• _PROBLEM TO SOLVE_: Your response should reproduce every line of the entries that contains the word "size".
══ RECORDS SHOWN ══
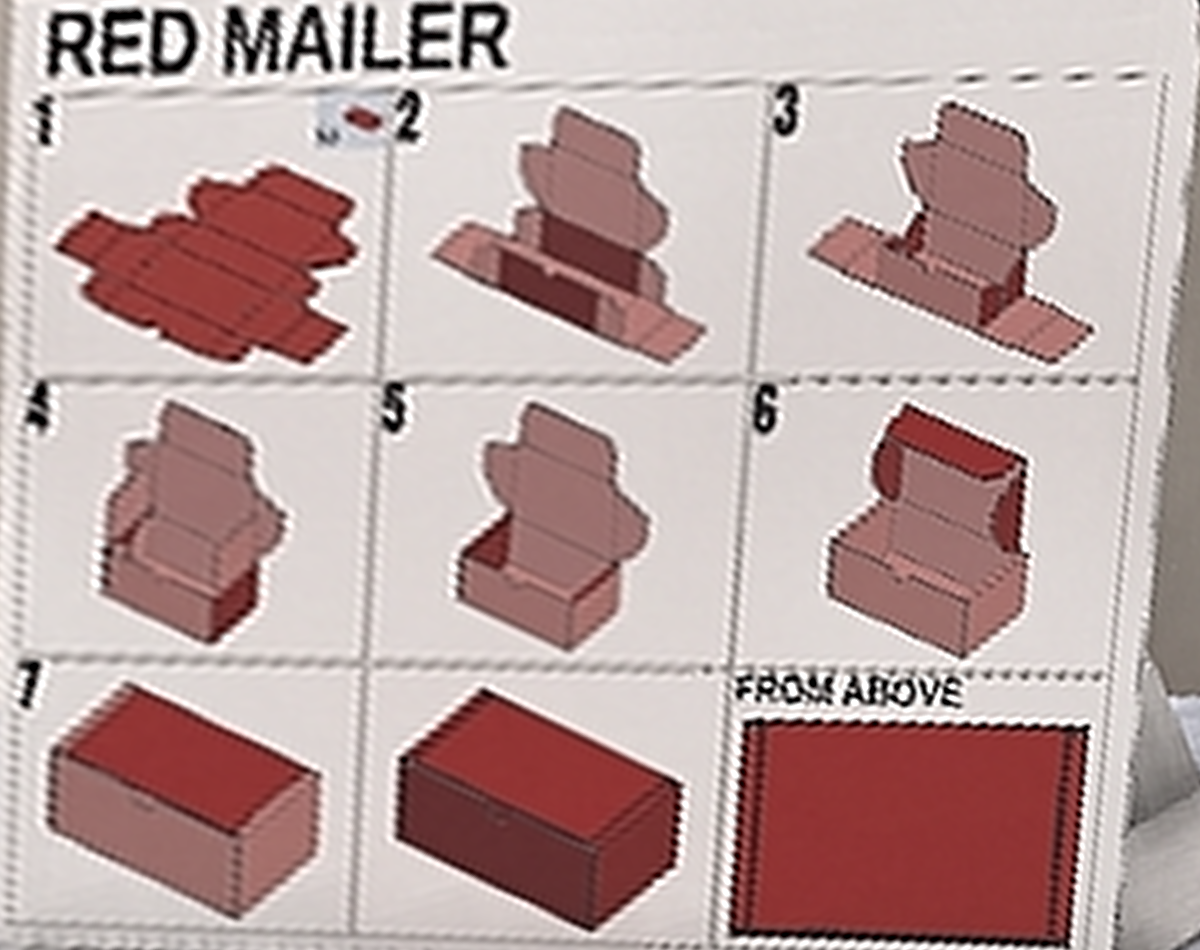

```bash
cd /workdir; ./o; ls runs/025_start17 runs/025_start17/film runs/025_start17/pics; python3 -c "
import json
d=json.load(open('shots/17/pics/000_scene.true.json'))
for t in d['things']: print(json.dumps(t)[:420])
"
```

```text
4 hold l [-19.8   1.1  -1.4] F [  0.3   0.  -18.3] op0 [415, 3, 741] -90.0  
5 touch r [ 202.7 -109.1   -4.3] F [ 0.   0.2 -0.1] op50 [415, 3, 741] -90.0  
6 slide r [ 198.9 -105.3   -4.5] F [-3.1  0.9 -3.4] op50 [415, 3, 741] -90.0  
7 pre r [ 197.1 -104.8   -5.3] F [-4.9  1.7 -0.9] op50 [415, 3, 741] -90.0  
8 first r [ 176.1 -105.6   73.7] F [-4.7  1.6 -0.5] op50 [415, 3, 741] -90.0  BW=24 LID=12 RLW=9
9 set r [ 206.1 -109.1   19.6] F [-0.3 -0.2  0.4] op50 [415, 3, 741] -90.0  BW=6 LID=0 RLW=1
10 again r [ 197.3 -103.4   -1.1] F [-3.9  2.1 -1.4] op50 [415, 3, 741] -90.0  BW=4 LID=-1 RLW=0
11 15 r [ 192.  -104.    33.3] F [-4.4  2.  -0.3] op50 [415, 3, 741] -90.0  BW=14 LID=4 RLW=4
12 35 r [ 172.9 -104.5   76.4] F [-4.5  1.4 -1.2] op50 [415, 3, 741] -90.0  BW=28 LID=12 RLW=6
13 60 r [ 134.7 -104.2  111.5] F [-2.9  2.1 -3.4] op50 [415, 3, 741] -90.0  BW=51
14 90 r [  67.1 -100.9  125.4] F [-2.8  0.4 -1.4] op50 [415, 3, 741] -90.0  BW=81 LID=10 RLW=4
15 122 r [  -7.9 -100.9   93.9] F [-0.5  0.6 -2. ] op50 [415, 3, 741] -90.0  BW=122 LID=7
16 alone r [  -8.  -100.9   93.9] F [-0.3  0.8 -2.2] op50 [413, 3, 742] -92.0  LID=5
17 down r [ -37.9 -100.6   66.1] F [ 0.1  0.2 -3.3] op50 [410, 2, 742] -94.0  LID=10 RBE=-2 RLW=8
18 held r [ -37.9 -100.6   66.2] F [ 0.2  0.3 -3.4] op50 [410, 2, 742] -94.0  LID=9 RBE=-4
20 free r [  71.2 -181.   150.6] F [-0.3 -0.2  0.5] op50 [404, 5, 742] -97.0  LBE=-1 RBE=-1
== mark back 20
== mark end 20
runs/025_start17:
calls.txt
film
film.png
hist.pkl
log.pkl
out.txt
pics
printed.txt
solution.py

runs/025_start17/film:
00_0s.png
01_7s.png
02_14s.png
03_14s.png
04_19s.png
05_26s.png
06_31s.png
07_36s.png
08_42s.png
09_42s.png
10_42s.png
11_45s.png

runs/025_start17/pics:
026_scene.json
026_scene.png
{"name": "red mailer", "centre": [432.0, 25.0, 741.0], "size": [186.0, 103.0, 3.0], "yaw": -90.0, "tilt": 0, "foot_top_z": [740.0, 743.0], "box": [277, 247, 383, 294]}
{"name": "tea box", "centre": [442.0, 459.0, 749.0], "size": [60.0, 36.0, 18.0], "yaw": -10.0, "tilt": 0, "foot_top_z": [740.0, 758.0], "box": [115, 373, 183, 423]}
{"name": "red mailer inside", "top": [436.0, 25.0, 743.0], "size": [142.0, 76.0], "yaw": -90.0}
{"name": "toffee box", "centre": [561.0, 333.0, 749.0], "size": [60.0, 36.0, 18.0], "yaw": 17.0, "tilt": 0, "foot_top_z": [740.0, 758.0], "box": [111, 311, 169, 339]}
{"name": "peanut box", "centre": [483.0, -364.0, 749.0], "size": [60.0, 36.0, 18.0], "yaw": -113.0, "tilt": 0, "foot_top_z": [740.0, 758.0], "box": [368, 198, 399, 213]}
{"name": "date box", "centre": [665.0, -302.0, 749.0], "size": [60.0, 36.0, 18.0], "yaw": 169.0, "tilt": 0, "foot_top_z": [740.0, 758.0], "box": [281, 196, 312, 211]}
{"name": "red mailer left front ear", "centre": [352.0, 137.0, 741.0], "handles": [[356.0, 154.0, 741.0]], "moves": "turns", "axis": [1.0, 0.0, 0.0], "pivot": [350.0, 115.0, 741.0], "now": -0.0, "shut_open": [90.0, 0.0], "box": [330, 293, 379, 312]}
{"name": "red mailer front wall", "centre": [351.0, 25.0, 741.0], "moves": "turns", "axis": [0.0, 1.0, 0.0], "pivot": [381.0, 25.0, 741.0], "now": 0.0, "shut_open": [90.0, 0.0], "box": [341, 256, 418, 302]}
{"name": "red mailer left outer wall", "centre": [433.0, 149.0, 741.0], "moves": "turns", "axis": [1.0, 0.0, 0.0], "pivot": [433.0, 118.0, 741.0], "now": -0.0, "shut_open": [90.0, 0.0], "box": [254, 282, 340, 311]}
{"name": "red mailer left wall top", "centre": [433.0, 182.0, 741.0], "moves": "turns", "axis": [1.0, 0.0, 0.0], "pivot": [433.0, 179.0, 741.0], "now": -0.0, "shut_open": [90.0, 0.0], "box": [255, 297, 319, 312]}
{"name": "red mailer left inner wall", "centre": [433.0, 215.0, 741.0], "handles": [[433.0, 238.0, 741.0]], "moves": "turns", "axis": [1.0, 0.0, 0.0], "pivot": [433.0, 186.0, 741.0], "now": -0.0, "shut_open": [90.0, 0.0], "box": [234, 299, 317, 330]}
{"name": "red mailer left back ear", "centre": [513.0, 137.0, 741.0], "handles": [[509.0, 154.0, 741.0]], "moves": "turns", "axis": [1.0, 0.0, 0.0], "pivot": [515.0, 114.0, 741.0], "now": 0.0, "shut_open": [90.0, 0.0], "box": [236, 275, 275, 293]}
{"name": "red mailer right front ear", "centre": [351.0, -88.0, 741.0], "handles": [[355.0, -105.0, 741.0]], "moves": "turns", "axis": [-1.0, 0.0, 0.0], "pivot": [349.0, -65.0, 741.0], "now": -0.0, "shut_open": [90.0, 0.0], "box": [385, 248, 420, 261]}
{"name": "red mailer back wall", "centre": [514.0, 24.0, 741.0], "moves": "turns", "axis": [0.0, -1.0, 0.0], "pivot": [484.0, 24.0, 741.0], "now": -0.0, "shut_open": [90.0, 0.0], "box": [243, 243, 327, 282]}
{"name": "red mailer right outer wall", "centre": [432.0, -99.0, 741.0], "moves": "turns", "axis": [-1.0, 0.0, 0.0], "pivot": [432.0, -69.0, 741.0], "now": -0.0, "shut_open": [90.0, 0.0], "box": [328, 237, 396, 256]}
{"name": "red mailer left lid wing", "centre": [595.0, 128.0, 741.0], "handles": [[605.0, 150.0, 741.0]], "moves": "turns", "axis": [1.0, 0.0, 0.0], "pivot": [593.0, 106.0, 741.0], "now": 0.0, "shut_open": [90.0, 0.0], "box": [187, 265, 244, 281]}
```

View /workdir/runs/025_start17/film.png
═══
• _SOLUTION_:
{"name": "red mailer", "centre": [432.0, 25.0, 741.0], "size": [186.0, 103.0, 3.0], "yaw": -90.0, "tilt": 0, "foot_top_z": [740.0, 743.0], "box": [277, 247, 383, 294]}
{"name": "tea box", "centre": [442.0, 459.0, 749.0], "size": [60.0, 36.0, 18.0], "yaw": -10.0, "tilt": 0, "foot_top_z": [740.0, 758.0], "box": [115, 373, 183, 423]}
{"name": "red mailer inside", "top": [436.0, 25.0, 743.0], "size": [142.0, 76.0], "yaw": -90.0}
{"name": "toffee box", "centre": [561.0, 333.0, 749.0], "size": [60.0, 36.0, 18.0], "yaw": 17.0, "tilt": 0, "foot_top_z": [740.0, 758.0], "box": [111, 311, 169, 339]}
{"name": "peanut box", "centre": [483.0, -364.0, 749.0], "size": [60.0, 36.0, 18.0], "yaw": -113.0, "tilt": 0, "foot_top_z": [740.0, 758.0], "box": [368, 198, 399, 213]}
{"name": "date box", "centre": [665.0, -302.0, 749.0], "size": [60.0, 36.0, 18.0], "yaw": 169.0, "tilt": 0, "foot_top_z": [740.0, 758.0], "box": [281, 196, 312, 211]}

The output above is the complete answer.